Hier mal ein kleiner Hinweis abseits der Diskussion:
In der Zusi Objektdatenbank sind mehrere Objekte aus dem Modul zu finden, die aber scheinbar nicht (mehr?) existieren.
Asche auf mein Haupt, ich habe die El-Signale durcheinandergebracht mit der im Film vorgestellten klappbaren Sh2-Scheibe, bei denen vor der Halle alternativ das Brückendeckungssignal aus dem Zusi-Bestand verwendet wurde.
johannesNRH hat geschrieben: 05.02.2026 23:21:27
In der Zusi Objektdatenbank sind mehrere Objekte aus dem Modul zu finden, die aber scheinbar nicht (mehr?) existieren.
Das betrifft drei Hallen in unterschiedlichen Größen. Im Modul sind die zu einem Gesamtobjekt verheiratet eingebaut.
Also wenn jetzt jemand die drei Hallen unbedingt haben will weil er sie selber braucht, würde ich sie gelegentlich noch ausliefern.
welche Ideen hast Du über ein weiteres Vorgehen zur Schadensbegrenzung in Scharnhorst ?
Welche von Jens bzw. Carsten bemängelten Defekte soll wer von uns bzw. anderen befähigten Autoren behoben werden, ist nach diesen eigentlich korrekten Hinweisen, leider auf dem völlig falschen Weg, mail an Dich und zu mir wäre sinnvoller gewesen, eine weitere Zusammenarbeit sinnvoll, anhand Deiner Anmerkungen werde ich in meinen bescheidenen Möglichkeiten zur Folge die Arbeiten an Kamen fortführen und dann die Arbeiten einstellen, da es mir nicht gelingen wird, trotz jahrelanger Bautätigkeit , den sehr hohen Ansprüchen und Maßnahmen in den Vorbereitungen für Objektbau und Modulgestaltung, die ich so aus persönlichen Gründen nicht erbringen kann, von Jens zu genügen !

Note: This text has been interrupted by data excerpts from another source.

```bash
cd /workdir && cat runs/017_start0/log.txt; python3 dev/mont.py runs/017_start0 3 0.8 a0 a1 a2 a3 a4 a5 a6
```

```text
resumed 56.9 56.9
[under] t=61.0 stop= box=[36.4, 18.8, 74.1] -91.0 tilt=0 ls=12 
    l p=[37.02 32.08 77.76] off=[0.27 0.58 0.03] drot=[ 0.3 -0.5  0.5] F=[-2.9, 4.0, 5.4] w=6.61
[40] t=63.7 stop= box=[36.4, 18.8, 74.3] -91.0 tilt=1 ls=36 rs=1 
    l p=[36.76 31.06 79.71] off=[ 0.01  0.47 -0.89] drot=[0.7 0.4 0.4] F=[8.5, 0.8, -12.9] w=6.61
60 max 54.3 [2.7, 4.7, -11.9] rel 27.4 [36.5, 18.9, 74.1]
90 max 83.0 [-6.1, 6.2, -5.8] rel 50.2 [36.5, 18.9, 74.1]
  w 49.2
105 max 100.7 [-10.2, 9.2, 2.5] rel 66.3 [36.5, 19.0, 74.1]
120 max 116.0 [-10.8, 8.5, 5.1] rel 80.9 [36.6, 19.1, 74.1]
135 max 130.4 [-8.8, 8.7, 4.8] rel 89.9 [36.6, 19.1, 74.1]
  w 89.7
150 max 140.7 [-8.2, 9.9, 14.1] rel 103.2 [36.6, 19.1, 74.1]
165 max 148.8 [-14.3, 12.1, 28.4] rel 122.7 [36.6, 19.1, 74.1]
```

Juergen_Verheien hat geschrieben: 06.02.2026 10:27:01
welche Ideen hast Du über ein weiteres Vorgehen zur Schadensbegrenzung in Scharnhorst ?
In meiner Entwicklungsversion ist inzwischen schon wieder einiges passiert dort. Das würde ich jetzt gerne erstmal unter die Leute bringen mit dem nächsten Paket. Danach können wir schauen ob sich vielleicht ein Freiwilliger als Brückenbauingenieur findet.
Und ansonsten möchte ich sagen: Wir können gerne an weiteren Streckenmodulen so weiterarbeiten wie zuletzt. Das heißt ich mache meine Bahntechnik so gut ich kann, und Jürgen macht seine Gebäude und Landschaft so gut er kann. Ich werde die Landschaften bei Bedarf behutsam nacharbeiten. Dass mein persönliches Interesse an den Strecken allerdings an der Gewerke-Grenze der Bahntechnik endet, damit wird die Gemeinde leben müssen.
Zur Beruhigung der Leute, die der Meinung sind "hier werden Bahnhöfe die man eigentlich vernünftig machen sollte für alle Zeiten verbrannt": Ich werde mit Jürgen nicht nach Hamm reingehen. Wir machen stattdessen Dorfbahnhöfe mit niedriger Fallhöhe. Bönen oder Rhynern zum Beispiel.
Zuletzt geändert von Alwin Meschede am 06.02.2026 13:04:45, insgesamt 4-mal geändert.